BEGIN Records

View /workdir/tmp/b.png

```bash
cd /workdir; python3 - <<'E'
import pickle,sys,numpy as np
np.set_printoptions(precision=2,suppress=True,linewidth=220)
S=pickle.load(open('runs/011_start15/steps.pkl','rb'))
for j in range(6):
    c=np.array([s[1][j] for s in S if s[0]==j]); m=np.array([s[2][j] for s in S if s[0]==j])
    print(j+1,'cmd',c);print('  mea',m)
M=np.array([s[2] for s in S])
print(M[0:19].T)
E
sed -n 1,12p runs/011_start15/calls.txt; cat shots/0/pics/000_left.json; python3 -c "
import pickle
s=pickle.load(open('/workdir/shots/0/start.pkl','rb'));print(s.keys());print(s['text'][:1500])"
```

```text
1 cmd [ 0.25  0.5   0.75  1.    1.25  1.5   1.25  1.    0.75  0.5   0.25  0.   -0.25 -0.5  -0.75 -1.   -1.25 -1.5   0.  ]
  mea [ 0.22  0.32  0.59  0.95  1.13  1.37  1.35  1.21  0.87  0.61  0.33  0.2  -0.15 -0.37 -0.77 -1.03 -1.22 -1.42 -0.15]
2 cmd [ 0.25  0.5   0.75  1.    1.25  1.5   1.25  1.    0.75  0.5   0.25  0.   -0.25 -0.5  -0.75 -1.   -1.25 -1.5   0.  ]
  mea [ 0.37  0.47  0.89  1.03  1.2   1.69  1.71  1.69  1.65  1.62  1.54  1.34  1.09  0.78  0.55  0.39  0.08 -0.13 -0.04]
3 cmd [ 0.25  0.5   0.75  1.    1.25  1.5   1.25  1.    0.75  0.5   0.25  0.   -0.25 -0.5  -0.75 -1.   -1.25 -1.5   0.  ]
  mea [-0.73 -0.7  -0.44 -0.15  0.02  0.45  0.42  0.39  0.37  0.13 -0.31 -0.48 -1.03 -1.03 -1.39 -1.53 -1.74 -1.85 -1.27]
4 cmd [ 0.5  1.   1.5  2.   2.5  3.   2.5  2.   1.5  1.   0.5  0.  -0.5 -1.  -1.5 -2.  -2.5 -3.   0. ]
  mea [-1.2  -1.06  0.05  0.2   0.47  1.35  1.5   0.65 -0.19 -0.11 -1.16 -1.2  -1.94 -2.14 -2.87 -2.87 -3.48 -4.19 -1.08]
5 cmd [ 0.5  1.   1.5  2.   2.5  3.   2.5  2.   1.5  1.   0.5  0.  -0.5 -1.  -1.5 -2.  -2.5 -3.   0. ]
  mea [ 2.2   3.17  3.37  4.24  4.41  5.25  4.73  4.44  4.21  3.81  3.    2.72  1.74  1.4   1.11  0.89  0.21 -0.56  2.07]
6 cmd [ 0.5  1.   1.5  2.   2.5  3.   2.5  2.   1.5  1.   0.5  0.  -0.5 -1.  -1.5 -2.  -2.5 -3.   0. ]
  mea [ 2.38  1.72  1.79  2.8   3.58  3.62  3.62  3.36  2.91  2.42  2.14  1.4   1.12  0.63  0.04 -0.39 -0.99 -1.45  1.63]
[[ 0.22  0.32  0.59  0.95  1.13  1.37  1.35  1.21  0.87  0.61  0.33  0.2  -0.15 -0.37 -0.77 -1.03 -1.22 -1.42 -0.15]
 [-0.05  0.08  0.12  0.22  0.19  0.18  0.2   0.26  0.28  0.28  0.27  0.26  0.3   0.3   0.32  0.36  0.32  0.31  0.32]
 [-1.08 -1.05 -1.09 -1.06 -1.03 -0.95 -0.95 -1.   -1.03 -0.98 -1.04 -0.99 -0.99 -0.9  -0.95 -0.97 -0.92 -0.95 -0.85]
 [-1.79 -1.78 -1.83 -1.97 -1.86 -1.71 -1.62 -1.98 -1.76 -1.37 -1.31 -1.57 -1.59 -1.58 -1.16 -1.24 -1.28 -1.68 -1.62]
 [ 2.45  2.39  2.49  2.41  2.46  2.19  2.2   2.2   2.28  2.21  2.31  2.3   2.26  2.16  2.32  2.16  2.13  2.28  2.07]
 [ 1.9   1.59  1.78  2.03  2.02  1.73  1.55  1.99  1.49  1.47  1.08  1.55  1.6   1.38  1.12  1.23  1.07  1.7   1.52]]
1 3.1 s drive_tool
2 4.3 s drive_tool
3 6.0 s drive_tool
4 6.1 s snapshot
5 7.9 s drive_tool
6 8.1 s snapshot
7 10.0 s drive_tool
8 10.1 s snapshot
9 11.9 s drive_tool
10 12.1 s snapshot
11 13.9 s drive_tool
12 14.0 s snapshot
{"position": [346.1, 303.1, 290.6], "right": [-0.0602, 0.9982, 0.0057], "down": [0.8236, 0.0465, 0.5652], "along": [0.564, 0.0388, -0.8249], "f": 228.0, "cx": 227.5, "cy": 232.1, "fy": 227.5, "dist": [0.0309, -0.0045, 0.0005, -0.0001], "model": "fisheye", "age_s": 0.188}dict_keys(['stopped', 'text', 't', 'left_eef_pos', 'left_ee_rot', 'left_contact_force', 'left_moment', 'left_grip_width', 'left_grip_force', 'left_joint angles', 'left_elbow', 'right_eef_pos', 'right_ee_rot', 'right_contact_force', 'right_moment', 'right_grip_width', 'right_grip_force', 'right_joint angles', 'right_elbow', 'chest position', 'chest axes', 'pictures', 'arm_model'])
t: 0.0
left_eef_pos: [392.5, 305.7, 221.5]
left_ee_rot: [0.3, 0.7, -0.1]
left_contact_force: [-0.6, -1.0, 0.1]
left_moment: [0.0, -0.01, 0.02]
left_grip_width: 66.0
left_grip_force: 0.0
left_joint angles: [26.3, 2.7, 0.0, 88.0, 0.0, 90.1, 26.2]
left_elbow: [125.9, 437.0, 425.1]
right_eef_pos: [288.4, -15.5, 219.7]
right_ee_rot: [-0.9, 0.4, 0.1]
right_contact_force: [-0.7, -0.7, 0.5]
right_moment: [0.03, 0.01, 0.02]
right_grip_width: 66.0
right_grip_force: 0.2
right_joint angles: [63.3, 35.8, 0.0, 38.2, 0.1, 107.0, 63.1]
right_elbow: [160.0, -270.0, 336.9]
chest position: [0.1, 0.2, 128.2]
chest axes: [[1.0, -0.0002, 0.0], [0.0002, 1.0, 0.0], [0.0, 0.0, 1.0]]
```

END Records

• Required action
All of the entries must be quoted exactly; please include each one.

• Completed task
View /workdir/tmp/b.png

```bash
cd /workdir; python3 - <<'E'
import pickle,sys,numpy as np
np.set_printoptions(precision=2,suppress=True,linewidth=220)
S=pickle.load(open('runs/011_start15/steps.pkl','rb'))
for j in range(6):
    c=np.array([s[1][j] for s in S if s[0]==j]); m=np.array([s[2][j] for s in S if s[0]==j])
    print(j+1,'cmd',c);print('  mea',m)
M=np.array([s[2] for s in S])
print(M[0:19].T)
E
sed -n 1,12p runs/011_start15/calls.txt; cat shots/0/pics/000_left.json; python3 -c "
import pickle
s=pickle.load(open('/workdir/shots/0/start.pkl','rb'));print(s.keys());print(s['text'][:1500])"
```

```text
1 cmd [ 0.25  0.5   0.75  1.    1.25  1.5   1.25  1.    0.75  0.5   0.25  0.   -0.25 -0.5  -0.75 -1.   -1.25 -1.5   0.  ]
  mea [ 0.22  0.32  0.59  0.95  1.13  1.37  1.35  1.21  0.87  0.61  0.33  0.2  -0.15 -0.37 -0.77 -1.03 -1.22 -1.42 -0.15]
2 cmd [ 0.25  0.5   0.75  1.    1.25  1.5   1.25  1.    0.75  0.5   0.25  0.   -0.25 -0.5  -0.75 -1.   -1.25 -1.5   0.  ]
  mea [ 0.37  0.47  0.89  1.03  1.2   1.69  1.71  1.69  1.65  1.62  1.54  1.34  1.09  0.78  0.55  0.39  0.08 -0.13 -0.04]
3 cmd [ 0.25  0.5   0.75  1.    1.25  1.5   1.25  1.    0.75  0.5   0.25  0.   -0.25 -0.5  -0.75 -1.   -1.25 -1.5   0.  ]
  mea [-0.73 -0.7  -0.44 -0.15  0.02  0.45  0.42  0.39  0.37  0.13 -0.31 -0.48 -1.03 -1.03 -1.39 -1.53 -1.74 -1.85 -1.27]
4 cmd [ 0.5  1.   1.5  2.   2.5  3.   2.5  2.   1.5  1.   0.5  0.  -0.5 -1.  -1.5 -2.  -2.5 -3.   0. ]
  mea [-1.2  -1.06  0.05  0.2   0.47  1.35  1.5   0.65 -0.19 -0.11 -1.16 -1.2  -1.94 -2.14 -2.87 -2.87 -3.48 -4.19 -1.08]
5 cmd [ 0.5  1.   1.5  2.   2.5  3.   2.5  2.   1.5  1.   0.5  0.  -0.5 -1.  -1.5 -2.  -2.5 -3.   0. ]
  mea [ 2.2   3.17  3.37  4.24  4.41  5.25  4.73  4.44  4.21  3.81  3.    2.72  1.74  1.4   1.11  0.89  0.21 -0.56  2.07]
6 cmd [ 0.5  1.   1.5  2.   2.5  3.   2.5  2.   1.5  1.   0.5  0.  -0.5 -1.  -1.5 -2.  -2.5 -3.   0. ]
  mea [ 2.38  1.72  1.79  2.8   3.58  3.62  3.62  3.36  2.91  2.42  2.14  1.4   1.12  0.63  0.04 -0.39 -0.99 -1.45  1.63]
[[ 0.22  0.32  0.59  0.95  1.13  1.37  1.35  1.21  0.87  0.61  0.33  0.2  -0.15 -0.37 -0.77 -1.03 -1.22 -1.42 -0.15]
 [-0.05  0.08  0.12  0.22  0.19  0.18  0.2   0.26  0.28  0.28  0.27  0.26  0.3   0.3   0.32  0.36  0.32  0.31  0.32]
 [-1.08 -1.05 -1.09 -1.06 -1.03 -0.95 -0.95 -1.   -1.03 -0.98 -1.04 -0.99 -0.99 -0.9  -0.95 -0.97 -0.92 -0.95 -0.85]
 [-1.79 -1.78 -1.83 -1.97 -1.86 -1.71 -1.62 -1.98 -1.76 -1.37 -1.31 -1.57 -1.59 -1.58 -1.16 -1.24 -1.28 -1.68 -1.62]
 [ 2.45  2.39  2.49  2.41  2.46  2.19  2.2   2.2   2.28  2.21  2.31  2.3   2.26  2.16  2.32  2.16  2.13  2.28  2.07]
 [ 1.9   1.59  1.78  2.03  2.02  1.73  1.55  1.99  1.49  1.47  1.08  1.55  1.6   1.38  1.12  1.23  1.07  1.7   1.52]]
1 3.1 s drive_tool
2 4.3 s drive_tool
3 6.0 s drive_tool
4 6.1 s snapshot
5 7.9 s drive_tool
6 8.1 s snapshot
7 10.0 s drive_tool
8 10.1 s snapshot
9 11.9 s drive_tool
10 12.1 s snapshot
11 13.9 s drive_tool
12 14.0 s snapshot
{"position": [346.1, 303.1, 290.6], "right": [-0.0602, 0.9982, 0.0057], "down": [0.8236, 0.0465, 0.5652], "along": [0.564, 0.0388, -0.8249], "f": 228.0, "cx": 227.5, "cy": 232.1, "fy": 227.5, "dist": [0.0309, -0.0045, 0.0005, -0.0001], "model": "fisheye", "age_s": 0.188}dict_keys(['stopped', 'text', 't', 'left_eef_pos', 'left_ee_rot', 'left_contact_force', 'left_moment', 'left_grip_width', 'left_grip_force', 'left_joint angles', 'left_elbow', 'right_eef_pos', 'right_ee_rot', 'right_contact_force', 'right_moment', 'right_grip_width', 'right_grip_force', 'right_joint angles', 'right_elbow', 'chest position', 'chest axes', 'pictures', 'arm_model'])
t: 0.0
left_eef_pos: [392.5, 305.7, 221.5]
left_ee_rot: [0.3, 0.7, -0.1]
left_contact_force: [-0.6, -1.0, 0.1]
left_moment: [0.0, -0.01, 0.02]
left_grip_width: 66.0
left_grip_force: 0.0
left_joint angles: [26.3, 2.7, 0.0, 88.0, 0.0, 90.1, 26.2]
left_elbow: [125.9, 437.0, 425.1]
right_eef_pos: [288.4, -15.5, 219.7]
right_ee_rot: [-0.9, 0.4, 0.1]
right_contact_force: [-0.7, -0.7, 0.5]
right_moment: [0.03, 0.01, 0.02]
right_grip_width: 66.0
right_grip_force: 0.2
right_joint angles: [63.3, 35.8, 0.0, 38.2, 0.1, 107.0, 63.1]
right_elbow: [160.0, -270.0, 336.9]
chest position: [0.1, 0.2, 128.2]
chest axes: [[1.0, -0.0002, 0.0], [0.0002, 1.0, 0.0], [0.0, 0.0, 1.0]]
```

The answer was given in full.